Illustration: Noura Andrea Nassar
Episode Three: Al Maarri
The blind Arab poet, philosopher and writer Al Maarri (973-1057) was a vegan before it was cool. An outlier, he held other unorthodox views for his time: he was irreligious, a rationalist and a pessimist. His poems are at once beautifully lyrical and philosophically profound. Testimony to the universal appeal of his work, his influence spans continents: a translated copy of his poetry was found in Franz Kafka’s library, and he was one of Khalil Gibran’s dearest poets.
About the presenter
Kamel Saeed was born in Baghdad in 1997 and was educated there until the age of 9, when his family fled war in 2006. After arriving in the UK, he learned English and completed his primary and secondary education. He went on to study English Literature, graduating in 2018. Since then, he has interned at English Heritage and The Collection Museum, Lincoln, and has been consulted on diversity and inclusion within the cultural sector. What Happened in Baghdad evolved out of independent research he has undertaken into early Islamic civilisation and draws on his own Iraqi and Arab heritage.
About the guests
Hanouf Al-Alawi works at the British Museum leading a national programme that co-curates youth cultural projects. Before joining the British Museum, she worked at the Natural History Museum as a Learning Volunteer Engagement Manager, recruiting and training diverse volunteers who deliver engaging and inspiring object-based learning to children, youth, and adults. Prior to this, she worked at Kew Gardens as an Education Officer, managing a pioneering project that co-curated with pupils and their families, school museums that represented the pupils cultural diversity. Before moving to the UK, she worked in the Middle East developing and delivering pioneering projects that improved access to and quality of education for children and youth.
James E. Montgomery is Sir Thomas Adams’s Professor of Arabic, Fellow of Trinity Hall, at the University of Cambridge, and an Executive Editor of the Library of Arabic Literature. His latest publications are Loss Sings (2018), a collaboration with the Scottish artist Alison Watt, ‘Antarah ibn Shaddād: War Songs (2018) – and a translation – with Sophia Vasalou, and The Philosopher Responds: An Intellectual Correspondence from the Tenth Century (2021). His translation of Ibn al-Muqaffa’s Kalīlah and Dimnah: Fables of Virtue and Vice, with Michael Fishbein, will be published this autumn.

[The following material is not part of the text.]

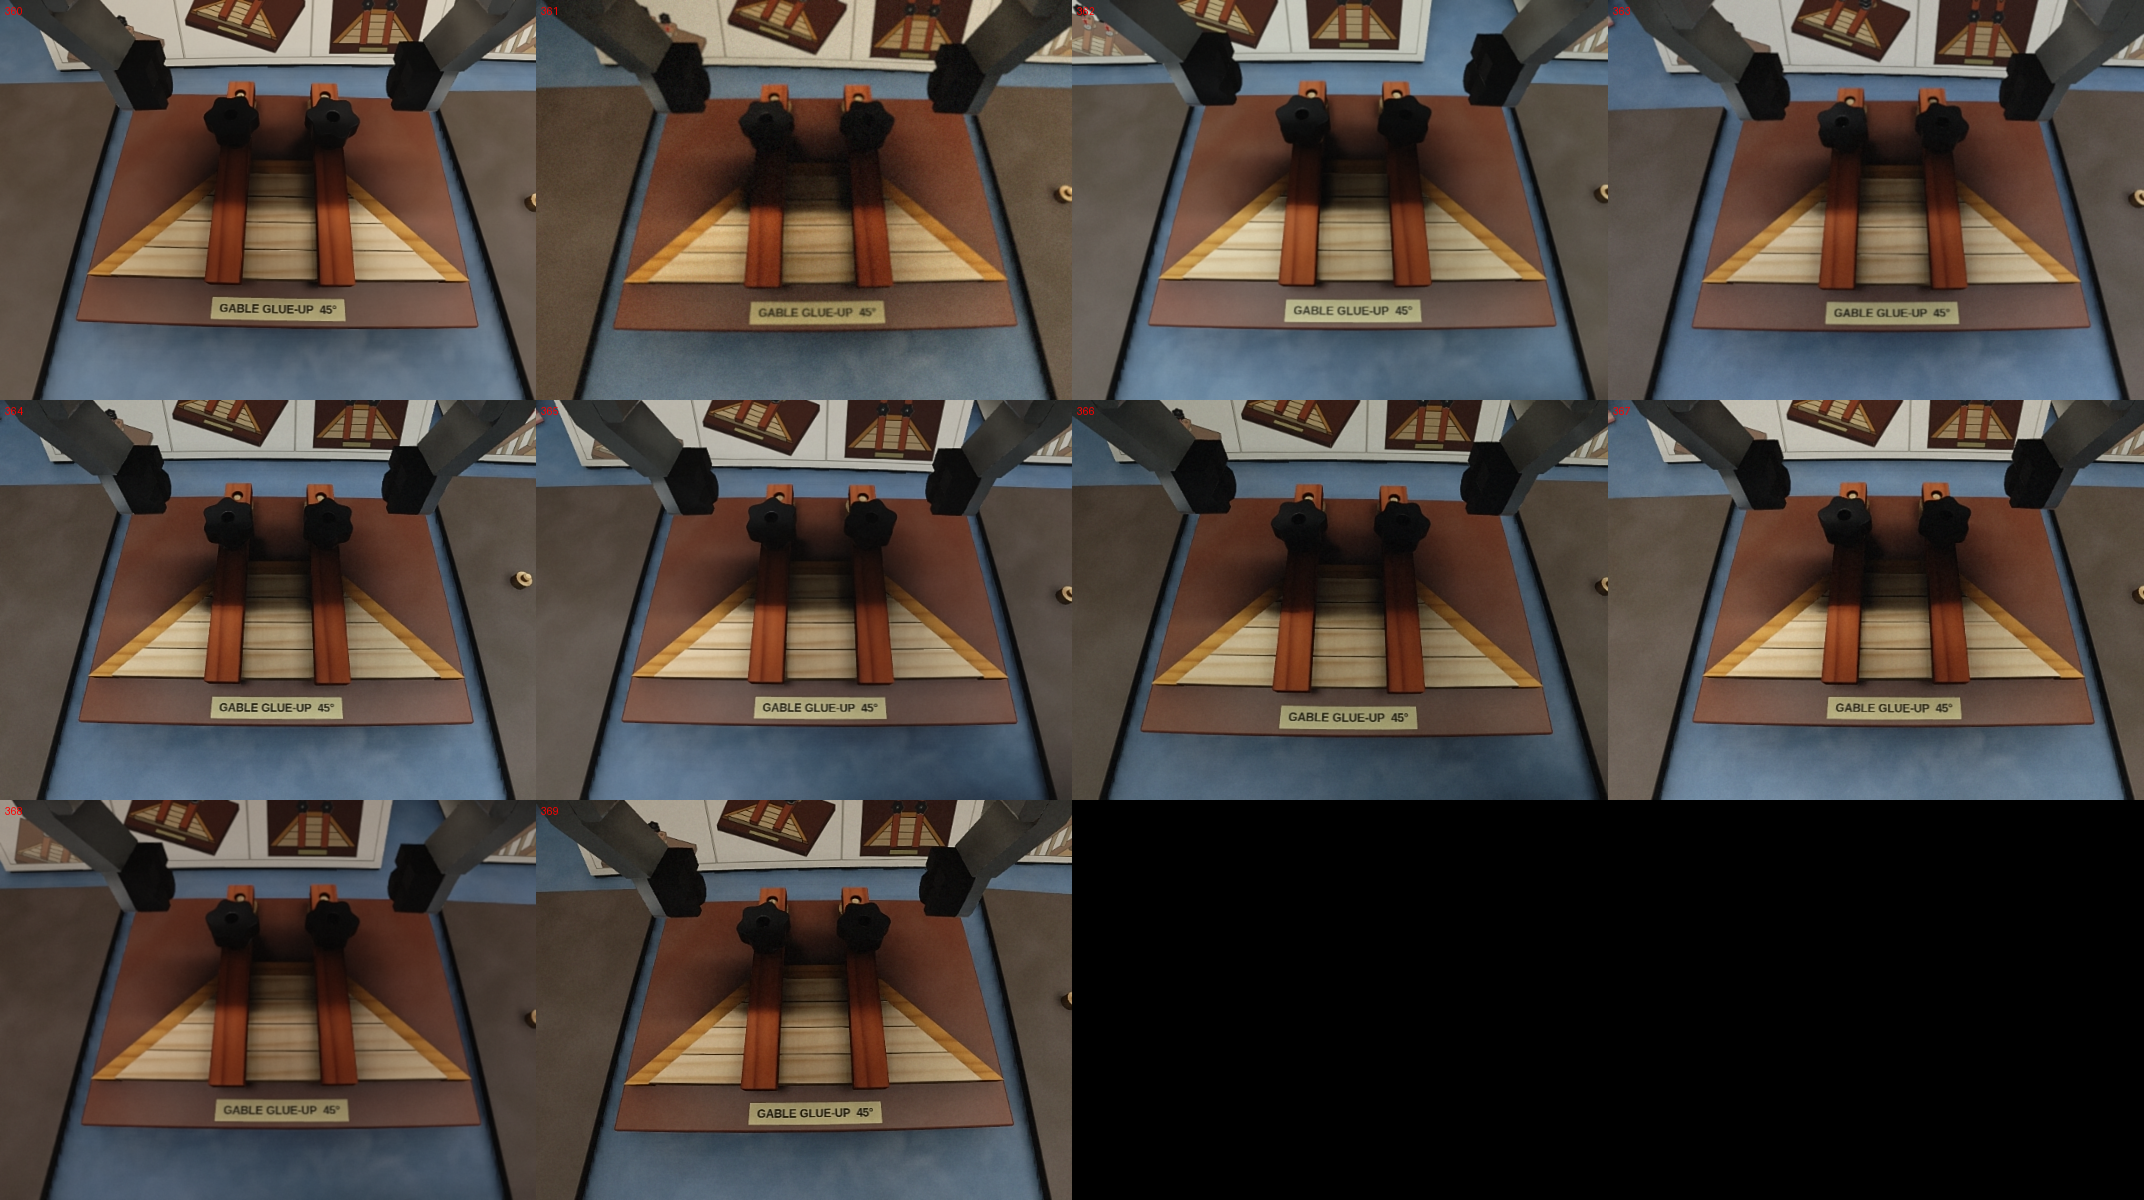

Bryony Dunne is an Irish artist and filmmaker based in Athens, who traces the overlaps between documentary film, cinema, photography and the natural world. She develops research-driven projects to explore the power dynamics and fantasies of control that humanity projects on to nonhuman others and nature; oftentimes, she uses fact-based fictions and hypothetical futures to build these interconnected narratives.